In Polanyi’s argument, the economy is ‘socially embedded.’ This means that economic transactions and relationships aren’t separate from society – they are part of it. Efforts to free the market from society and make it self-regulating are not only utopian, but are likely to have disastrous consequences. For Polanyi, the liberal market societies that sprung up in countries such as Britain in the eighteenth and nineteenth centuries, and spread across the world, are not rooted in some natural propensity to ‘truck, barter and exchange one thing for another.’ Instead, they are an unnatural extrusion – the result of a doomed effort to separate out the market from the society that constitutes it, turning nature and social relations like labour into artificial commodities to be bought, sold and exchanged.

This is rooted in Polanyi’s understanding of economic history, which discusses other ways in which the economy has worked (an aside: a substantial portion of the work of the Nobel prize winning economist Doug North can be read as an extended effort to prove Polanyi wrong). It also leads to his famous (among social scientists) argument about the ‘double movement.’ Polanyi argues that efforts to disembed markets from their social supports leads to a backlash from ‘Society,’ which looks to re-embed market relations within a social context.
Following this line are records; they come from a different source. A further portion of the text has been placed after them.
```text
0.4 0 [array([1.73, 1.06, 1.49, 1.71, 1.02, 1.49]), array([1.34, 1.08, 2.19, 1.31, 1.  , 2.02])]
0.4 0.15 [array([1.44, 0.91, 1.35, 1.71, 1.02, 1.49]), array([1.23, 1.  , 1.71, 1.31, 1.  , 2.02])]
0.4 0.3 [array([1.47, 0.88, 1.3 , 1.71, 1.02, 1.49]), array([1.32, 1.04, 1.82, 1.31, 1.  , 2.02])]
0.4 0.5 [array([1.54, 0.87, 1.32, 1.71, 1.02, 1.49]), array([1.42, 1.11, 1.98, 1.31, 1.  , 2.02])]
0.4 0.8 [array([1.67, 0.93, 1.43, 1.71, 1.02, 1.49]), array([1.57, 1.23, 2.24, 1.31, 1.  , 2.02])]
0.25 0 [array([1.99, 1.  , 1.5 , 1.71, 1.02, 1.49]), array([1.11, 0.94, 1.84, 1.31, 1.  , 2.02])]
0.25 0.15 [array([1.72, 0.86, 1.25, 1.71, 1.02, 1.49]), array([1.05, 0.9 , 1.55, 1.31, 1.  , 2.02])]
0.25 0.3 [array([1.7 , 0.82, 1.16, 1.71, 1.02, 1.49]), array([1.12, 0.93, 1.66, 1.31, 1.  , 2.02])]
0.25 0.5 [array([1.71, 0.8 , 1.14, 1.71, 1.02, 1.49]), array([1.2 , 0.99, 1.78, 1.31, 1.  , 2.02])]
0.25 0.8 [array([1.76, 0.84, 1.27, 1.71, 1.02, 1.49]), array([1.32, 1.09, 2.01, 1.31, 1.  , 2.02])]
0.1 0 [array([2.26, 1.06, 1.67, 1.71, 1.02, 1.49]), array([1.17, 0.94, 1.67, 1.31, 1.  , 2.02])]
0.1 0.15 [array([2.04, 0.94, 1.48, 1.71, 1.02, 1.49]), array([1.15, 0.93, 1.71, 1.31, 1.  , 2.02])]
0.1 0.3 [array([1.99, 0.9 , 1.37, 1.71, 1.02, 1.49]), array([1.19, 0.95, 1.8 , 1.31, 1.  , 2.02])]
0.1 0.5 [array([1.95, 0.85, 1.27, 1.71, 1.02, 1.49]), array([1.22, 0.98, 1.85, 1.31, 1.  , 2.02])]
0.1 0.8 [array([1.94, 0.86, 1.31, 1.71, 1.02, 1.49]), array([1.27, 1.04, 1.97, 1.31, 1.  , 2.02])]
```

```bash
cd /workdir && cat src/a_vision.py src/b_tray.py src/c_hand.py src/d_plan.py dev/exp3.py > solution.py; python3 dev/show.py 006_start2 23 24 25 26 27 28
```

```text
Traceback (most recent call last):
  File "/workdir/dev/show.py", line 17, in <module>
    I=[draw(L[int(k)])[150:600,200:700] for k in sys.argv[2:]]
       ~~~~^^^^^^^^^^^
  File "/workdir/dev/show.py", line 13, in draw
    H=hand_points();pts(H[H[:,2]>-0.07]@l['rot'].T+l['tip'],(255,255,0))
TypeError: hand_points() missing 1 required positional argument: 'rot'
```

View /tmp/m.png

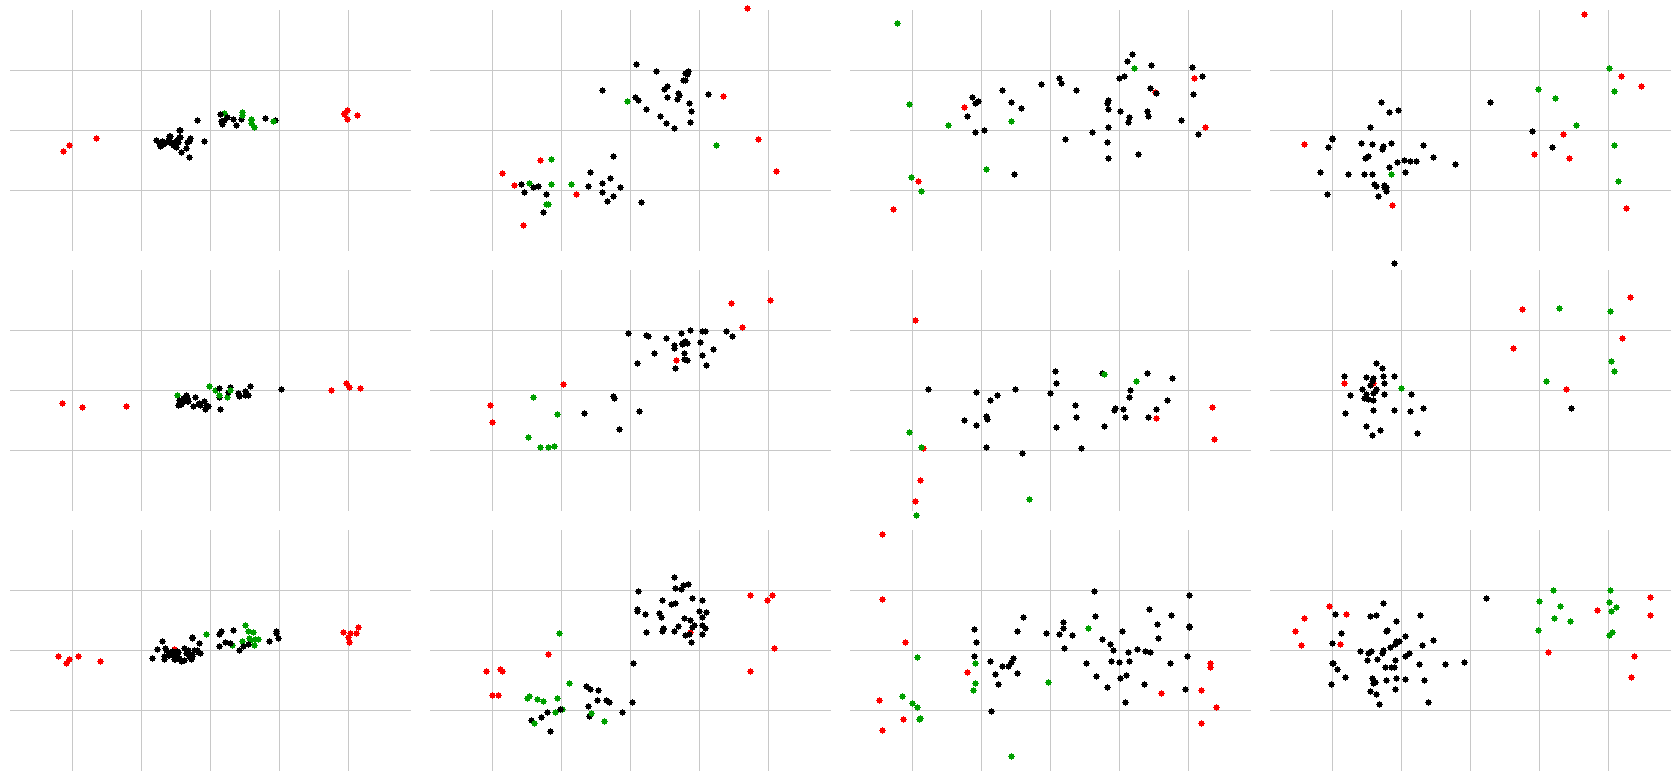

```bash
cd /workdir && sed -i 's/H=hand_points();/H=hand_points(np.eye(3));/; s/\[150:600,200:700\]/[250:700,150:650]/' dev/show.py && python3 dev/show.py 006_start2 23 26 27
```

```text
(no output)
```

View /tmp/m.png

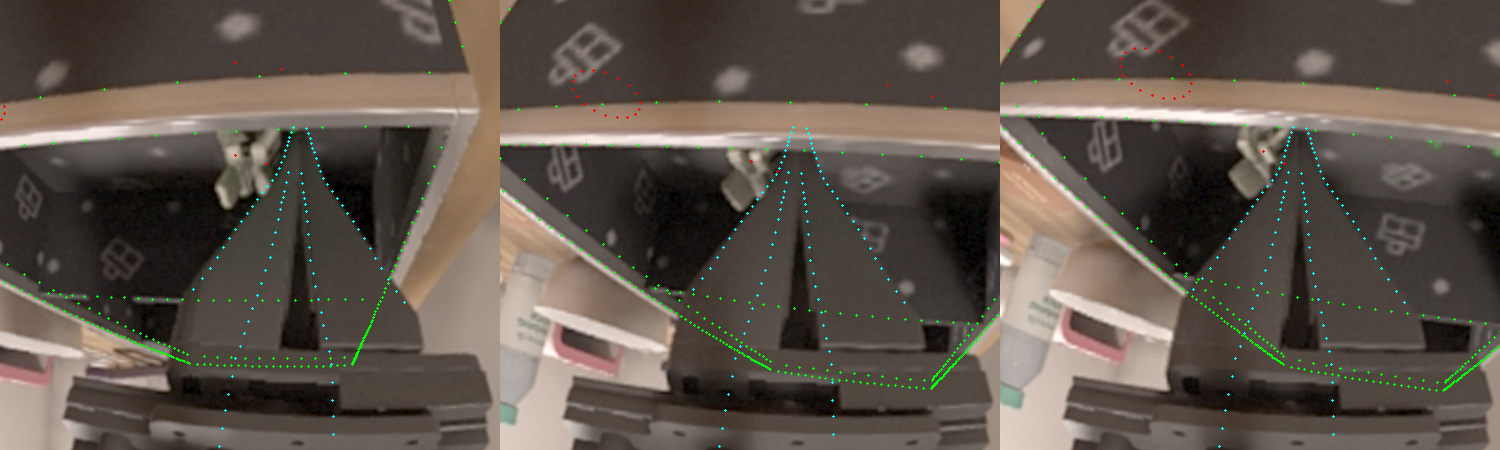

Excerpt from: Theodor Adorno on the division between economics and sociology

“The strict moats dug between the differentiated scientific disciplines cause the intrinsic interest of these disciplines to disappear; and this interest cannot be restored by retrospective cooperation or integration—for example, by mutually explaining findings or discovering formal agreements between structures identified, say, by sociology and economics. This is simply because something secondary, assembled after the event from factors (as they’re called), is made to appear as what is decisive and concrete; and the purpose of science, ultimately—as the positivists in particular ought to admit—is to engage with social concreteness, and not to gratify itself with schematic classifications. […]
My thesis is quite simply that the strict division between economics and sociology, the consequence of which is unquestionably to dismiss the Marxian theory ante portas, causes the decisive social interests of both disciplines to disappear; and that precisely through this separation they both fail to assert their real interests, what really matters in them. […]
The economic relationships between people, though ostensibly of a purely economic, calculable nature, are in reality nothing but congealed interpersonal relationships. Sociology, on the other hand, in concerning itself only with relationships between people without paying too much attention to their objectified economic form, acts as if everything really depended on these interpersonal relationships or even on the opportunities open to social actions, and not on those mechanisms. What is lost in the gap between them—and this gap is to be understood not topologically, but as something really missing from the thought of both disciplines—is exactly that which was once referred to by the term ‘political economy’.”  (Adorno 2000: 141-142)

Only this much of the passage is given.